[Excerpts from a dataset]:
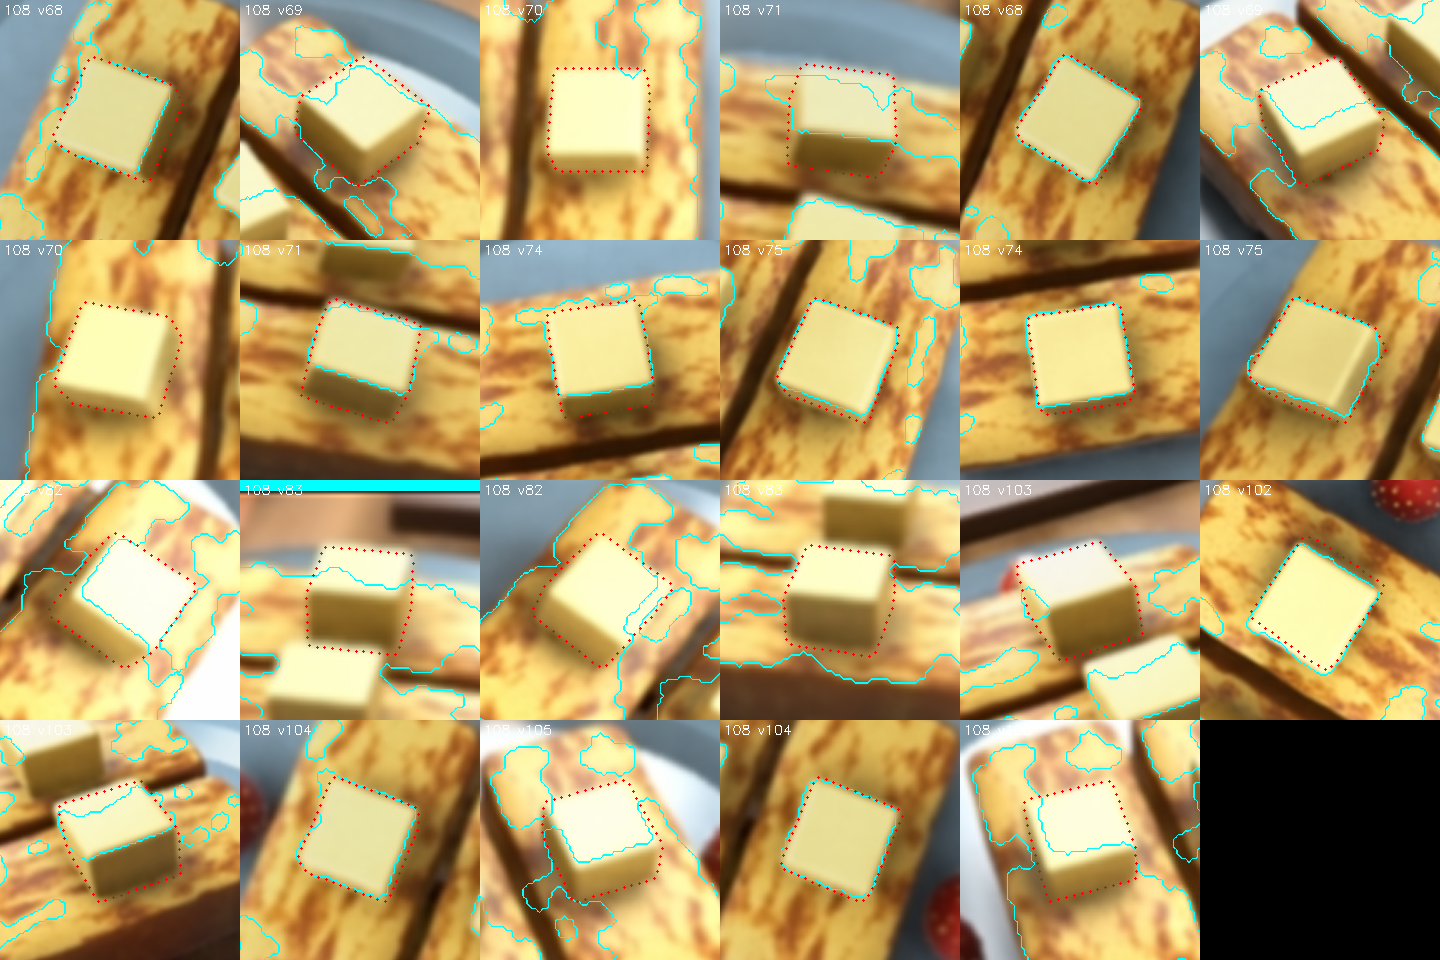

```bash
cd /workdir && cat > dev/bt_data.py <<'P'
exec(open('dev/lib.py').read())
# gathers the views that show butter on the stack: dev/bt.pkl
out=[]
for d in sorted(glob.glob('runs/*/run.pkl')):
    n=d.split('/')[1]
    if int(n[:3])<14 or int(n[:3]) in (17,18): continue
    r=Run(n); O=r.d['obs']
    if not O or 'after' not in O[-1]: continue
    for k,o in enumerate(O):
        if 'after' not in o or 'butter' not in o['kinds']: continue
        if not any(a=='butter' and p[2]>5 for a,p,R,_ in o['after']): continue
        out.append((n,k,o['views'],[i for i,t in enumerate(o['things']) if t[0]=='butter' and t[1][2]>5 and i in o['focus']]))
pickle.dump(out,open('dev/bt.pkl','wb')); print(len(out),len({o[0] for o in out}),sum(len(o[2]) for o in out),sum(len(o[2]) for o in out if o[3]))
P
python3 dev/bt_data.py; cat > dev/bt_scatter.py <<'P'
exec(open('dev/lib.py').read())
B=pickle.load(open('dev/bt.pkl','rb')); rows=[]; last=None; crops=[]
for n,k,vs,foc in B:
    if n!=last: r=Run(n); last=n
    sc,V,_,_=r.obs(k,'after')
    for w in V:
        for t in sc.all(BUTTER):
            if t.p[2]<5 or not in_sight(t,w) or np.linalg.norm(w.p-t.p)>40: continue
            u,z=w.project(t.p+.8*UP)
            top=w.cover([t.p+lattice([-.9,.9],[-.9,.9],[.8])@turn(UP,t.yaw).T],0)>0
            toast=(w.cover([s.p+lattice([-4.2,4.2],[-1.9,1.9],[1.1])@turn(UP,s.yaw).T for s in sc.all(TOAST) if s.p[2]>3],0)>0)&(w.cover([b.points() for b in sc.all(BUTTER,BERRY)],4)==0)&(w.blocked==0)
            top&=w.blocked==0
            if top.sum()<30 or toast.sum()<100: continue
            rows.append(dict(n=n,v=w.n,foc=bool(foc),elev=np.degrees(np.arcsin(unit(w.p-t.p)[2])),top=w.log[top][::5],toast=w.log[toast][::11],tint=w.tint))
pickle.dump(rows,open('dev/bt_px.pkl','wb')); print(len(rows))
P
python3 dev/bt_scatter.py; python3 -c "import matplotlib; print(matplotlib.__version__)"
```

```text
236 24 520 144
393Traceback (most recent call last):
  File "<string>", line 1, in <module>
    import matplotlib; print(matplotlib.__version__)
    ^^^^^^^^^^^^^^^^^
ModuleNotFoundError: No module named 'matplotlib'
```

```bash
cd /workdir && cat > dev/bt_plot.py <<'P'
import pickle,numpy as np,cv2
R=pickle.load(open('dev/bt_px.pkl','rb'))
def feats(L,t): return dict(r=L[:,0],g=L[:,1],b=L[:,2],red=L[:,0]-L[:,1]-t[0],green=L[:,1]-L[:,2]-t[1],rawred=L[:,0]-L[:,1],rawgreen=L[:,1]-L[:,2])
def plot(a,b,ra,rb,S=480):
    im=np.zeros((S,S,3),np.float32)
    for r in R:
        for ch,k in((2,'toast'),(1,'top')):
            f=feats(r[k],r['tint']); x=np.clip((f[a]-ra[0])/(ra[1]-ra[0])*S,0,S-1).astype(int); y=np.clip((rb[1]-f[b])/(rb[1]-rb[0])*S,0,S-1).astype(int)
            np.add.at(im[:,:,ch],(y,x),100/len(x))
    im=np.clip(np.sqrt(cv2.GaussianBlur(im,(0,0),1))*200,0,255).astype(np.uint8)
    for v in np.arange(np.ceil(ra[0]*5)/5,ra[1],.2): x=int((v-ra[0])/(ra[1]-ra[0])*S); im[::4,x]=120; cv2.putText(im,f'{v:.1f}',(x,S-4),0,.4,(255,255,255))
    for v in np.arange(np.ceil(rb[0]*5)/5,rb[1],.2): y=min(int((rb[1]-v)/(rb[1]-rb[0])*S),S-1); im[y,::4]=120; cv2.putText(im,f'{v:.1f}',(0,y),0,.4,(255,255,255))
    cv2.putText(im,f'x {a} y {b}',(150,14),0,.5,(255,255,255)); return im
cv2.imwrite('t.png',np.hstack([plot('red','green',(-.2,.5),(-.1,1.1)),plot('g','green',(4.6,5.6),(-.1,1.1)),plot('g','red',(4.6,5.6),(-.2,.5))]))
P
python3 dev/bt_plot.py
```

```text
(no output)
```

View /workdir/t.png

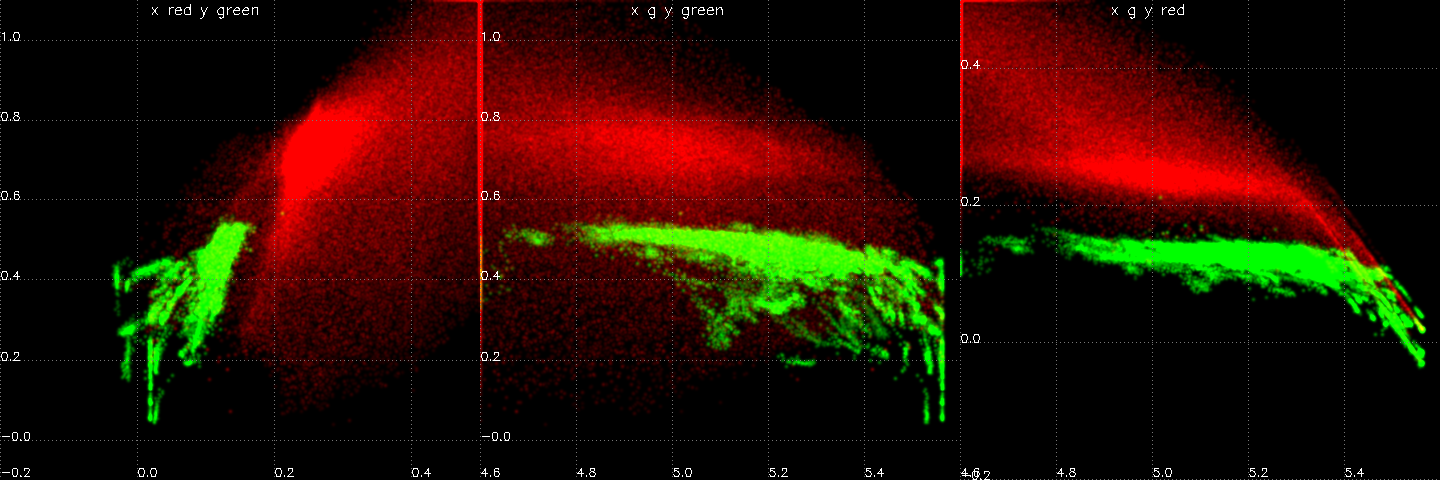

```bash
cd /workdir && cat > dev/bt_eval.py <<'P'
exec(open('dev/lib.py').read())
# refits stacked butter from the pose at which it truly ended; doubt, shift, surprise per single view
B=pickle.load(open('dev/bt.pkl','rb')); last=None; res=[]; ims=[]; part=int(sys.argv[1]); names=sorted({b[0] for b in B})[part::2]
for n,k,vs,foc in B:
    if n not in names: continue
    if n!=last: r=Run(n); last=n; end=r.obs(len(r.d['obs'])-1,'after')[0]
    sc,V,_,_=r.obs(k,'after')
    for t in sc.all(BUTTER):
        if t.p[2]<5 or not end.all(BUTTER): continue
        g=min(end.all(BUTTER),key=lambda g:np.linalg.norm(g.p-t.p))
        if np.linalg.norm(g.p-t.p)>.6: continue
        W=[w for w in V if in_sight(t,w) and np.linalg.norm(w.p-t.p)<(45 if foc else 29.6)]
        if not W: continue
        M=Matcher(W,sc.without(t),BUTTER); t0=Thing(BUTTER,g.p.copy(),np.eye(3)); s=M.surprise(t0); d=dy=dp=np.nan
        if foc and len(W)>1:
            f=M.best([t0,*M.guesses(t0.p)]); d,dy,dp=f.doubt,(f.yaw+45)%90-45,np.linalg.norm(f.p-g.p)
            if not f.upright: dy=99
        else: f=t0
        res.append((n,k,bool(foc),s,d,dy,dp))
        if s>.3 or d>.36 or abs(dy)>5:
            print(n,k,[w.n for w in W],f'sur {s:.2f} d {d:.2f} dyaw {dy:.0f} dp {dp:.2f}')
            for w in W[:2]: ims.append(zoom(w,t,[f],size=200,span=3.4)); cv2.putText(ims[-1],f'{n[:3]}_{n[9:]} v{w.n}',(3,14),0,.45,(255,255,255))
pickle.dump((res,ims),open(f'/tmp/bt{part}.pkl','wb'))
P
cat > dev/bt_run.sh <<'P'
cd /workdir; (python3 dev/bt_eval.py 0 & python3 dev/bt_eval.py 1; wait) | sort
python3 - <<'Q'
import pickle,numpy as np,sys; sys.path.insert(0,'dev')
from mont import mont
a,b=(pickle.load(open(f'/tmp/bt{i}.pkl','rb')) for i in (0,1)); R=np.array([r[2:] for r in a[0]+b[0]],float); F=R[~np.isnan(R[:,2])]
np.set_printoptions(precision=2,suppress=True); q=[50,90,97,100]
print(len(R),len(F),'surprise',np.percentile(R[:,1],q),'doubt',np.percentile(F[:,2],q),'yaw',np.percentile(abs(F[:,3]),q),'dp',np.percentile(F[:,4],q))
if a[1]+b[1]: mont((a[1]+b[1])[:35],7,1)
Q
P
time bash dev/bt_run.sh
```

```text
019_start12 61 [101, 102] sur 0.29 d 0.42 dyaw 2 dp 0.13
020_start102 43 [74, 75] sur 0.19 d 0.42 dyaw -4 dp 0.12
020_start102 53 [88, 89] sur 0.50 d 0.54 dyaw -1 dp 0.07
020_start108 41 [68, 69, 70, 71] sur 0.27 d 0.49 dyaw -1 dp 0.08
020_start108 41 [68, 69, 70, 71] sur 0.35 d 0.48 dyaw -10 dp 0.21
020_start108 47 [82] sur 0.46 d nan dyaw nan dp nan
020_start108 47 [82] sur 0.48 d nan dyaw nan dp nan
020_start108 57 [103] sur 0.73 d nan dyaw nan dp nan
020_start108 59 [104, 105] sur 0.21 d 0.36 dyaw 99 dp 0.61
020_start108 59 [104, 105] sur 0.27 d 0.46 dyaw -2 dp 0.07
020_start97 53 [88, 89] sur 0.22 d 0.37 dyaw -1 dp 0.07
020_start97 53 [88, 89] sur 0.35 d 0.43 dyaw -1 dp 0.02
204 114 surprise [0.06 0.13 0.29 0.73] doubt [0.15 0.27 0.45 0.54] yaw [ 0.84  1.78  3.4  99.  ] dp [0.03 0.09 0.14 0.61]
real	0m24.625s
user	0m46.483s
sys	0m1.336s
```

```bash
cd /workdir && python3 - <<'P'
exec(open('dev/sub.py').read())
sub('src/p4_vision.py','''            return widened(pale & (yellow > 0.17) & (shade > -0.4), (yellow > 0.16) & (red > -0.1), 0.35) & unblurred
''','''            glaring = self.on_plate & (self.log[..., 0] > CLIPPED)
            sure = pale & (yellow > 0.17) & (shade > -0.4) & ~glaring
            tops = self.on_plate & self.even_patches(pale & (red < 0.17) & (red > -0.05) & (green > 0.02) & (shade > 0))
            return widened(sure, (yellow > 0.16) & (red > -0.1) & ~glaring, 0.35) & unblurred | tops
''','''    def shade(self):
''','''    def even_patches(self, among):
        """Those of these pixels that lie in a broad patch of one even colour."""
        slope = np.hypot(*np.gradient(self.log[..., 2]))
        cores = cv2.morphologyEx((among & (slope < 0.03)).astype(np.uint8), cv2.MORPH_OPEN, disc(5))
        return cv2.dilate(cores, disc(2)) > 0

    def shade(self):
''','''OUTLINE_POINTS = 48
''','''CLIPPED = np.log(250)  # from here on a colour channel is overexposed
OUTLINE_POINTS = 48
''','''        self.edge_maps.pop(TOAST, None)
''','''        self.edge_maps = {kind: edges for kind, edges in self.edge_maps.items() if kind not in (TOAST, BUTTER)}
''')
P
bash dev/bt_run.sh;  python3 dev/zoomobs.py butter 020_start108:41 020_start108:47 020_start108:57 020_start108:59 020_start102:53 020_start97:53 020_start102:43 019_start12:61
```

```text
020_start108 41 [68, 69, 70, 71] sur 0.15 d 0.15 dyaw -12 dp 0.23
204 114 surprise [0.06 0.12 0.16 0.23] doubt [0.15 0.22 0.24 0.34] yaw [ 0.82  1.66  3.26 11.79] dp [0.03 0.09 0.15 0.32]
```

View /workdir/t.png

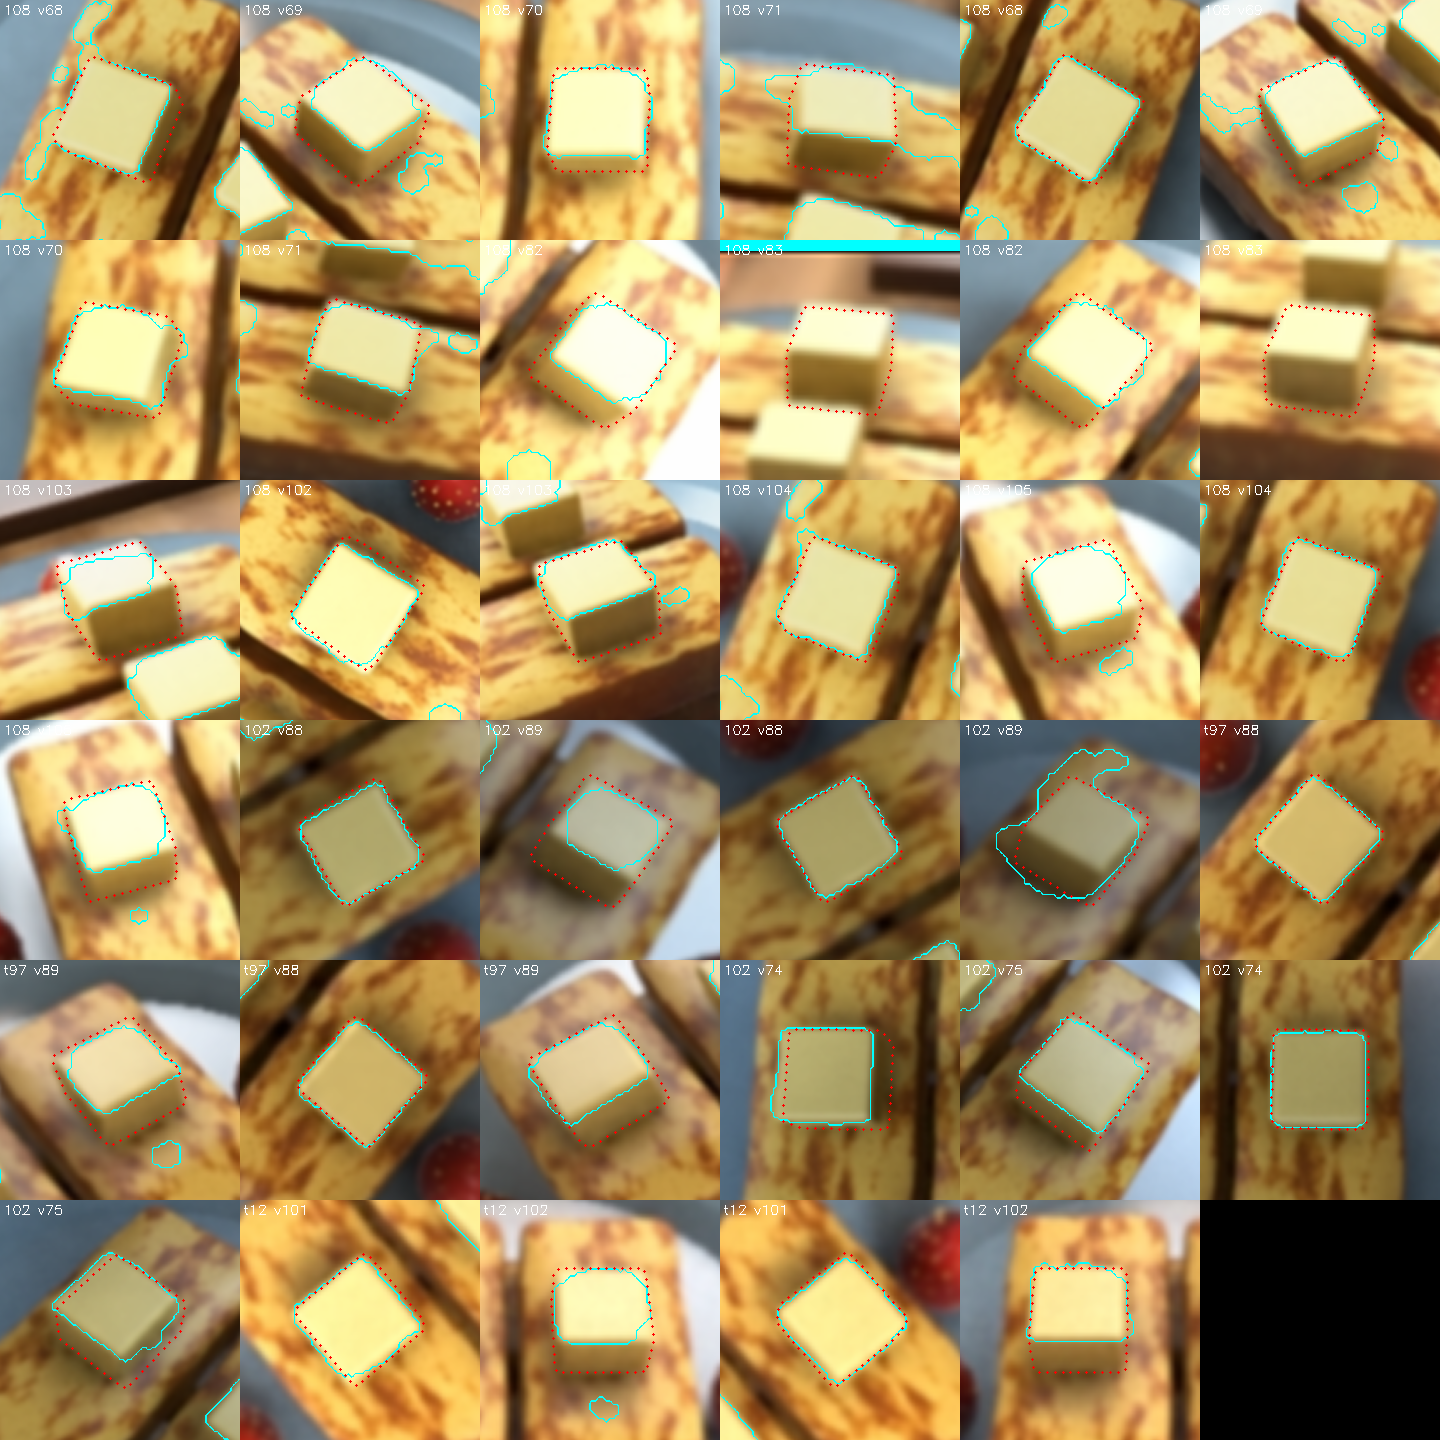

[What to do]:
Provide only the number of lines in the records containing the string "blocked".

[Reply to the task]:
2